The judge of the National Court Santiago Pedraz has decided to file the extradition procedure opened against the Ukrainian and pro-Russian blogger Anatoli Sharí, resident in Tarragona, having received certain “operational information” from the Ukrainian authorities that placed him this summer in Italy despite to have a judicial prohibition to leave Spanish territory.

With the archive of these proceedings, on September 26, and with an Interpol arrest warrant remaining in force, the journalist’s defense fears that he could be imprisoned and sent to Ukraine, where he is accused of crimes of high treason (for which could be asked for 15 years in prison-) and violation of the equality of citizens according to their race, nationality, religious beliefs or disability.

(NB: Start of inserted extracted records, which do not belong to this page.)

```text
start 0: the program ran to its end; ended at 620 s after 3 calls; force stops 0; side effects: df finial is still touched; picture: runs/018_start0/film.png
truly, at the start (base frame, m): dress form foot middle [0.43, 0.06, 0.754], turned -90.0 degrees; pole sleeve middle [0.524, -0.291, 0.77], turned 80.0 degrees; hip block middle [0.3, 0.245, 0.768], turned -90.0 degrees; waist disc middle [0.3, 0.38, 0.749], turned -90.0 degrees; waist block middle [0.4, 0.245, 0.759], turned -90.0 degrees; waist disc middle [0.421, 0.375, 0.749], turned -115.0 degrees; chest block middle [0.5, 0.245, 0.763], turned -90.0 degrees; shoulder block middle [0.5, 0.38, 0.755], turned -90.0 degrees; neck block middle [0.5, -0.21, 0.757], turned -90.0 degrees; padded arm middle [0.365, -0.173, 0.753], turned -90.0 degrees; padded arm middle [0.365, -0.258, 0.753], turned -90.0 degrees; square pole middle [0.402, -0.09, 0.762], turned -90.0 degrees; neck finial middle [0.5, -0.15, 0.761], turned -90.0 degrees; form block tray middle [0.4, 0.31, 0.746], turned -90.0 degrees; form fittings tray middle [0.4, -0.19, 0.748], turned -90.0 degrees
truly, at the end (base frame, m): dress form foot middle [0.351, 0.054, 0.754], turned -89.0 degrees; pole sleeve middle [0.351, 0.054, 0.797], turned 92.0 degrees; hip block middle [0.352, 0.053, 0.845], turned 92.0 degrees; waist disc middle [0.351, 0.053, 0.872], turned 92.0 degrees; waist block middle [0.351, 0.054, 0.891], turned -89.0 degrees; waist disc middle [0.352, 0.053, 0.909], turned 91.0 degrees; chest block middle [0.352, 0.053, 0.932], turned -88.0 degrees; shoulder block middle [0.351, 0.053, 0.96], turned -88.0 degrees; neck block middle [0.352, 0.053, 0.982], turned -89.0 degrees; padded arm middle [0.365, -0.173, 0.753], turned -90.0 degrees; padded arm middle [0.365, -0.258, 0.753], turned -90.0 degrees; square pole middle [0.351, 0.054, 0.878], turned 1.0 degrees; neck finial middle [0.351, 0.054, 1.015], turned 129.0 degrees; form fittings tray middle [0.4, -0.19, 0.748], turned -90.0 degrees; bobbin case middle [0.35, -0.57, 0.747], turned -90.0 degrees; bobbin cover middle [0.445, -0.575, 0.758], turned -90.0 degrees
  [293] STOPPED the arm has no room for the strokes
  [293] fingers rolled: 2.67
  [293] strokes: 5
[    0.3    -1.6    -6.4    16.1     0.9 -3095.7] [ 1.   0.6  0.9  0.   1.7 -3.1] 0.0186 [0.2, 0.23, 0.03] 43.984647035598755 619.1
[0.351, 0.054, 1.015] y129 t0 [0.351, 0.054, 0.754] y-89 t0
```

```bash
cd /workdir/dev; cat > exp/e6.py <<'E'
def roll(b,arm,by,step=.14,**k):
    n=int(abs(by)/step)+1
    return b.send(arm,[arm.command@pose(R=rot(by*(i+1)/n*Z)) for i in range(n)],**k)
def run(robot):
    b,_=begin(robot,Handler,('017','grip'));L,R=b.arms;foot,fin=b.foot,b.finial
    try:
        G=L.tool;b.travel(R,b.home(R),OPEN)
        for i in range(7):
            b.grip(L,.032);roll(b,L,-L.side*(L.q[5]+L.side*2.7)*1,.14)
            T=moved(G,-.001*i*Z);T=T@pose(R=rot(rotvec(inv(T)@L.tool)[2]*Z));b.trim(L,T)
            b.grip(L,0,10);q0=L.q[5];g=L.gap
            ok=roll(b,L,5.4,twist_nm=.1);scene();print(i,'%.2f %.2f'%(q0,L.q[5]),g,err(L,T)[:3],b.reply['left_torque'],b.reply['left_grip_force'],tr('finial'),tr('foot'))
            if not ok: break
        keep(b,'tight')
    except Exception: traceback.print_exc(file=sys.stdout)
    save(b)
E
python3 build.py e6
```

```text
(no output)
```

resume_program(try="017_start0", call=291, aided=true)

Sharí is an active pro-Russian journalist with thousands of followers on his social networks: around 3 million subscriptions on YouTube and some 275,000 on Telegram and Twitter. Years ago he was accused by the Ukrainian side of creating tendencies and states of opinion aligned with what Vladimir Putin later used to justify his invasion.

In May, after his extradition process was opened and he was arrested by the police, the National High Court released him but with precautionary measures: fortnightly court appearance, establishment of residence and seizure of his documentation, with a ban on leaving the territory. Spanish. His defense maintains that he has scrupulously complied with each of the presentations, on the first and 15th of each month, in the Tarragona province court closest to his home, in Roda de Barà.

“He has not left Spain since he was banned,” his lawyer, Gonzalo Boye, told La Vanguardia. In August, after Judge Pedraz informed them that Ukraine had informed the Spanish justice system that Sharí had violated the precautionary measures and was in Italy, the defense presented a brief before the court, detailing day by day the activities of Anatoli, his wife and their young son in various Catalan cities throughout the months of July and August, supported -assures Boye- in documentary support. Among other things, Sharí and his family attended the Christina Aguilera concert at the Cap Roig festival in those days.

The file order of these actions does not specify what is that “operational information” that places this influential pro-Russian blogger in Italy in some period of last summer.

In an appeal filed with the court on the 28th, Shari’s defense asks the magistrate to annul Interpol’s official letter “since her client “not only lives where he always does but, in addition, has always been available to this Court even when it does not seem to have found out”.

Sharí suspects that the Ukrainian authorities have hatched a “gross deception” in which the court has fallen, by making them believe that he had left the country.

Sharí posted a video on Tuesday on her Twitter account, recorded on Passeig de Gràcia and with a copy in Catalan of La Vanguardia from that day. “I am in Spain, I have not left Spain and I do not intend to leave Spain,” she says.

Boye denounces the “null subtlety and skill” for the “deception” by “the claimant authorities” and regrets that the National Court has believed that “gross attempt at manipulation”.

Sharii was arrested on May 3, just over two months after Russia’s invasion of Ukraine began, in a judicial collaboration proceeding between the Ukrainian Security Service, the prosecutor’s office and the Spanish authorities. Ukraine accused Shari of “illegal activities to the detriment of Ukraine’s national security in the field of information” and of acting at the service “of foreign powers”, referring to Russia. Sharí left Ukraine in 2012 and moved to Lithuania, which granted him political asylum status when he fled his country, then ruled by the pro-Russian Viktor Yanukovych, after uncovering certain police links with drug trafficking in his communication channels. It was in Lithuania that he began to change his discourse and to criticize the pro-European turn in his country after the Maidan protest. In 2016 he moved to Barcelona.

In March 2021, the Ukrainian president, Volodímir Zelenski, met with the Lithuanian, and a few days later the asylum withdrawal process began, which was formalized on the following May 10. In his country he had even founded a political party, which was investigated for an alleged crime of money laundering.